Tive que escrever a tal da redação “Minhas Férias” algumas vezes no colégio, mas não lembro nada do que eu contava ali. Provavelmente era um amontoado de enredos roubados de filmes americanos que passavam na Sessão-da-tarde.
Tipo:
“Nessas férias a minha família foi viajar e me esqueceu. Foi divertido, nevou muito em Araucária, usei loção pós-barba e até criei várias armadilhas para pegar os bandidos que estavam tentando invadir a nossa casa”.
“Minhas férias foram legais, pois o nosso navio naufragou na represa do Passaúna e eu fui parar numa ilha onde me casei com a Brooke Shields”.
“Minhas férias não foram muito boas, foi divertido e tal, nadamos em uma piscina, cantamos Beatles no meio da rua XV, gazeamos aulas que nem tínhamos (afinal estávamos de férias, não é mesmo?) mas foi meio complicado porque no final a gente destruiu sem querer a Ferrari do pai do Cameron, um colega nosso”.

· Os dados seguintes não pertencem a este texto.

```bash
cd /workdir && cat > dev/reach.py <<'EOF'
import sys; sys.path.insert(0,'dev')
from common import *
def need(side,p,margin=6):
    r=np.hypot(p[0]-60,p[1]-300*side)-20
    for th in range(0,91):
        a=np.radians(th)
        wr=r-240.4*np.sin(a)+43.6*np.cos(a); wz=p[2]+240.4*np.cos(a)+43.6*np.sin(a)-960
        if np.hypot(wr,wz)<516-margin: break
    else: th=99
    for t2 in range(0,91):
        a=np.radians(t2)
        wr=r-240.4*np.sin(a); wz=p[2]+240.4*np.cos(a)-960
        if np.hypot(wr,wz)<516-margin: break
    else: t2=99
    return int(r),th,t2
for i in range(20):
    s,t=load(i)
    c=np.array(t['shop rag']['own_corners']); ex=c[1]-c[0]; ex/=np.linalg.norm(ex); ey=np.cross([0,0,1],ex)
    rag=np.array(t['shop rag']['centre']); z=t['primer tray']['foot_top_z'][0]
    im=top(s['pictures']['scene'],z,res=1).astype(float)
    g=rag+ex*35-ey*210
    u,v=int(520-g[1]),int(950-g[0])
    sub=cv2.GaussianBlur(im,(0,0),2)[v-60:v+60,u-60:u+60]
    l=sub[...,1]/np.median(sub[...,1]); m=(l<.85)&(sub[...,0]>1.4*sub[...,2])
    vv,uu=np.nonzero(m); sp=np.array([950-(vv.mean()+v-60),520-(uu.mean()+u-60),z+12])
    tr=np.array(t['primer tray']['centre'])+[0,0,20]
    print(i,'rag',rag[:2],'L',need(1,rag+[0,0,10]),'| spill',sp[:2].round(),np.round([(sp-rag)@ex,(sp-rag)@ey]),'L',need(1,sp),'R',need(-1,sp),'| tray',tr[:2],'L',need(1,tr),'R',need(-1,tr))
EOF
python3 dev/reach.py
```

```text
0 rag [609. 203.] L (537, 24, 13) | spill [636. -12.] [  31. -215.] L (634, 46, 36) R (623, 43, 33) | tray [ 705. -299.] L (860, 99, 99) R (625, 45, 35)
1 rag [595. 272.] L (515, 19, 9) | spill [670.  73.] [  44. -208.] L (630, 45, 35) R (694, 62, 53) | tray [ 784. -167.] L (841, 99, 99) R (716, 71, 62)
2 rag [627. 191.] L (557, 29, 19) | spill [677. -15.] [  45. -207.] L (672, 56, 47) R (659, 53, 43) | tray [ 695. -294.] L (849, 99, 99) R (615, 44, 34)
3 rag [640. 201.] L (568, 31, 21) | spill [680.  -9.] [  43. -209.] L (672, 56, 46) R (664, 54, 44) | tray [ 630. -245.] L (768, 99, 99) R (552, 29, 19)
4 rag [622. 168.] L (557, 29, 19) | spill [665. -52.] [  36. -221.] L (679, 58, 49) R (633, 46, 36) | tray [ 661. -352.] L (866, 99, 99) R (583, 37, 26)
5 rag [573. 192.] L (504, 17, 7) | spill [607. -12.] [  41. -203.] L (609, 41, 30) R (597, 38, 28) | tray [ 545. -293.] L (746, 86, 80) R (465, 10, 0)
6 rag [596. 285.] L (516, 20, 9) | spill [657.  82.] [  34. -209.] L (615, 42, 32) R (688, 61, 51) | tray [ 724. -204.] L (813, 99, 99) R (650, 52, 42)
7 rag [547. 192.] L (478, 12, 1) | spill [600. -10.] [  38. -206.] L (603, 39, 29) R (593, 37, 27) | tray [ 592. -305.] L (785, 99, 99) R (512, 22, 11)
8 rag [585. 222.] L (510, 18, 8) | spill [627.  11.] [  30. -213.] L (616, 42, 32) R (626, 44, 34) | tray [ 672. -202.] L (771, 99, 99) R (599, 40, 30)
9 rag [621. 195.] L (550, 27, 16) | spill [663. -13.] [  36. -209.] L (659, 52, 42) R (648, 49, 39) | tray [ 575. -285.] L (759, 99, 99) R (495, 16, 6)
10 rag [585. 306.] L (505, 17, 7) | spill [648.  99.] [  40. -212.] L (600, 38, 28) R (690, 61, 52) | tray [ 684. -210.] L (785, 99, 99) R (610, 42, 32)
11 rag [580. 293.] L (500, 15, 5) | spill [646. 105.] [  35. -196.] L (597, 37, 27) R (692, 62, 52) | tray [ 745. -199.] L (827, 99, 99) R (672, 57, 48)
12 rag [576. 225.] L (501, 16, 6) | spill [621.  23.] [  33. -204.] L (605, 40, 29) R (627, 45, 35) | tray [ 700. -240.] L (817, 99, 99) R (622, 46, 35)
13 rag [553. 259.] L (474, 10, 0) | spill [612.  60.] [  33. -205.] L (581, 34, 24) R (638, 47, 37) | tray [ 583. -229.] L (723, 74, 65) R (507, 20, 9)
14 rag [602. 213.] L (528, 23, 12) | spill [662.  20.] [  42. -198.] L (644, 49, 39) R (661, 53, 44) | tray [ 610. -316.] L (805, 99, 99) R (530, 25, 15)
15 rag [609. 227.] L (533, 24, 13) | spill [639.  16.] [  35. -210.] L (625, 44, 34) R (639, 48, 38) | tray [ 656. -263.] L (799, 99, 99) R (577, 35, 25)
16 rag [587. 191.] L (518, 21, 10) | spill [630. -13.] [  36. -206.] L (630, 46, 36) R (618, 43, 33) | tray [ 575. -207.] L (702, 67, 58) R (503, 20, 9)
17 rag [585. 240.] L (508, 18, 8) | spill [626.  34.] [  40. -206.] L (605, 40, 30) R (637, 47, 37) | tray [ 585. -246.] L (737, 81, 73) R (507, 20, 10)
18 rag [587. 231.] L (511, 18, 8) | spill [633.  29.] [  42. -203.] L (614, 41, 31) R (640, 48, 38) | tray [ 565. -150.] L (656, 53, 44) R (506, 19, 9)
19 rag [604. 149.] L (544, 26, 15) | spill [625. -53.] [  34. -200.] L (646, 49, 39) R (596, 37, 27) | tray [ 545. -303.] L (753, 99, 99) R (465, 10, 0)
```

Depois de uma certa idade, férias se confundem com alforria. Acho que acontece com muita gente, menos com o pessoal do ‘Escolha um trabalho que você ama e você nunca terá que trabalhar um dia sequer na vida’.
É que eu não tinha muitas coisa pessoais para contar nessas redações, pelo menos nada que fosse interessante, uma vez que neste período a minha família não costumava viajar muito, então no fundo as férias eram apenas dias normais, só que sem aula. Na prática, significava mais tempo para brincar com os bonequinhos G I Joe’s, jogar betes na rua, tomar Nescau e ver filme. Se for pensar, férias na Disney nem faziam tanta falta assim.
Depois de uma certa idade, férias se confundem com alforria. Acho que acontece com muita gente, menos com o pessoal do “Escolha um trabalho que você ama e você nunca terá que trabalhar um dia sequer na vida”, pois estes estão sempre ocupados sendo felizes ou tomando remédios que os façam acreditar no que dizem.
Como não inventaram um botão que faça você simplesmente esquecer tudo e sair por aí cumprindo os imperativos publicitários (“aproveite a vida”, “viva intensamente”, “mantenha-se hidratado”, etc), é claro que, dependendo do seu grau de envolvimento com o trabalho, em algum momento entre uma caipirinha num catamarã e uma cerveja num quiosque de frente pro mar, talvez você sinta aquela pontadinha de angústia ao lembrar de um relatório que não ficou pronto, uma reunião que lhe aguarda no retorno, etc.
Esse é o momento de ligar o alerta, triplicar a dose do que você estiver bebendo e tentar curtir a natureza, as piadas ruins do guia de turismo, o cheiro de protetor solar, o cover do Capital Inicial acústico, a coisa toda, pois é lamentável, até mesmo vergonhoso e socialmente malquisto, perder tempo das férias pensando em trabalho. Os vilões das novelas e dos filmes fazem isso o tempo todo, pode reparar.
Mas nem sempre é possível se desligar completamente e se concentrar na paisagem. Quem sabe o lugar pra onde a sua mente é levada também faça parte da viagem. Às vezes estou olhando para o horizonte (a gente tá sempre procurando as bordas do mundo, pra ver se ali reside algum vulto, algum significado oculto) de um lugar lindo que eu estava ansioso para conhecer, mas meu pensamento é interrompido não por lembrança das planilhas de Excel com luzes diabólicas piscando em meus pesadelos, mas sim pela lembrança do menininho meio triste e entediado tomando Nescau e vendo Sessão da Tarde nos anos 1980.
Algo em comum que ainda existe entre nós dois é o fato de que realmente não temos muito o que escrever numa redação sobre as férias. Mas não tem problema, se for necessário a gente inventa.